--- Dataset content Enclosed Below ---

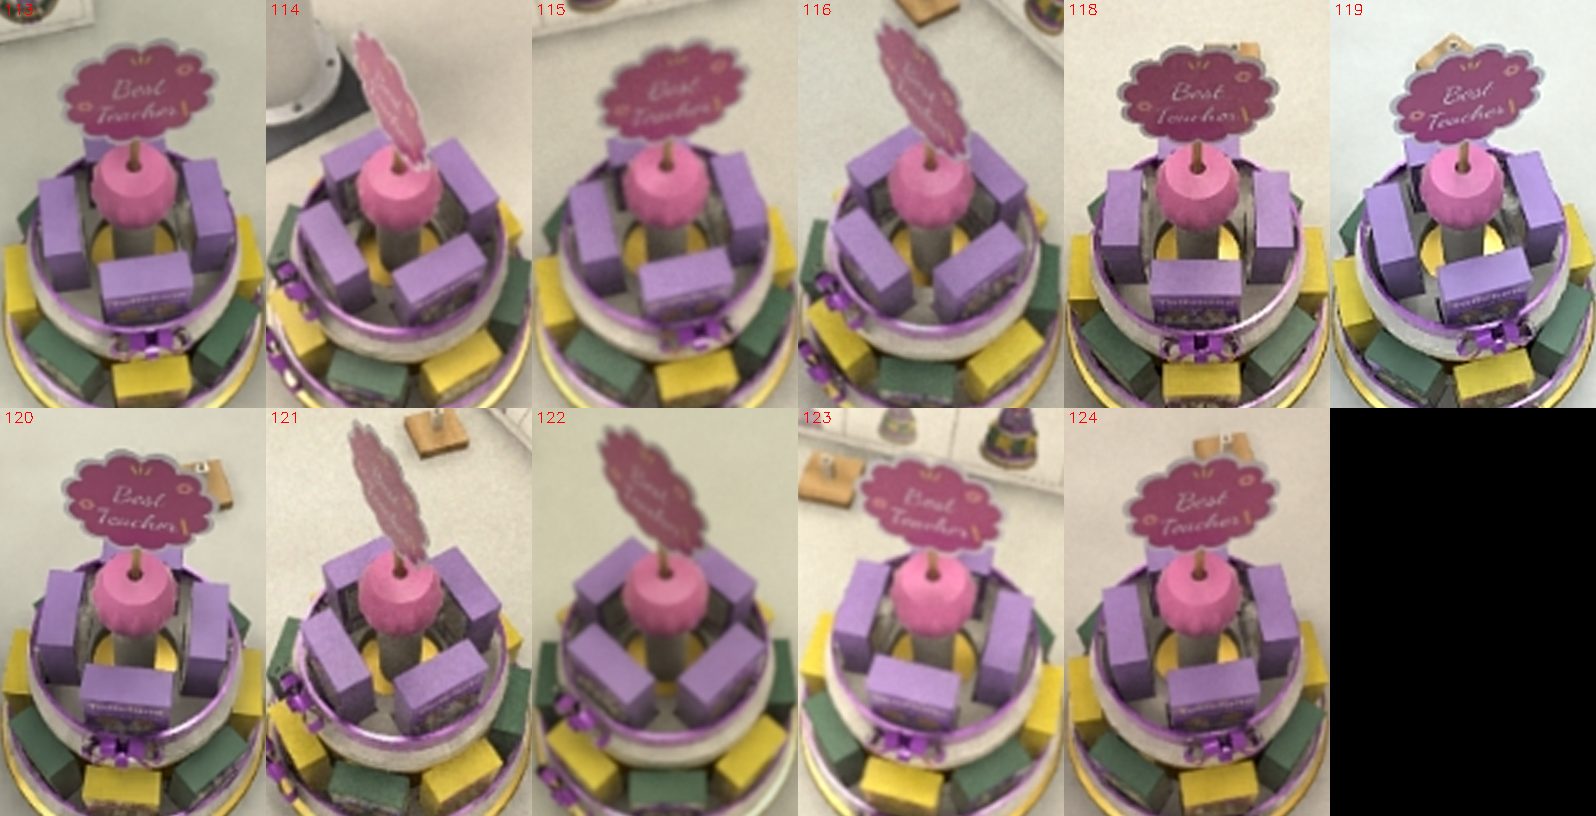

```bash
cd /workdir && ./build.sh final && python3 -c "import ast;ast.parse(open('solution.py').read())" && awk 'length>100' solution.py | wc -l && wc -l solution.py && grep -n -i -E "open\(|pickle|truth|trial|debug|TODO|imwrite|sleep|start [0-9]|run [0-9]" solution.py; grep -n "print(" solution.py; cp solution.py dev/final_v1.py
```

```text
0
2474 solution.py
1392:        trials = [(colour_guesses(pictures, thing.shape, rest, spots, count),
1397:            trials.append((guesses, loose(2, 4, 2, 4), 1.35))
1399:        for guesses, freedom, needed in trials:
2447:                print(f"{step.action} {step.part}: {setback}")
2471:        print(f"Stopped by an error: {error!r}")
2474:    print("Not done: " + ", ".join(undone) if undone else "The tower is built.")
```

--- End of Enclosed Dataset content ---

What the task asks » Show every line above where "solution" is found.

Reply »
cd /workdir && ./build.sh final && python3 -c "import ast;ast.parse(open('solution.py').read())" && awk 'length>100' solution.py | wc -l && wc -l solution.py && grep -n -i -E "open\(|pickle|truth|trial|debug|TODO|imwrite|sleep|start [0-9]|run [0-9]" solution.py; grep -n "print(" solution.py; cp solution.py dev/final_v1.py
2474 solution.py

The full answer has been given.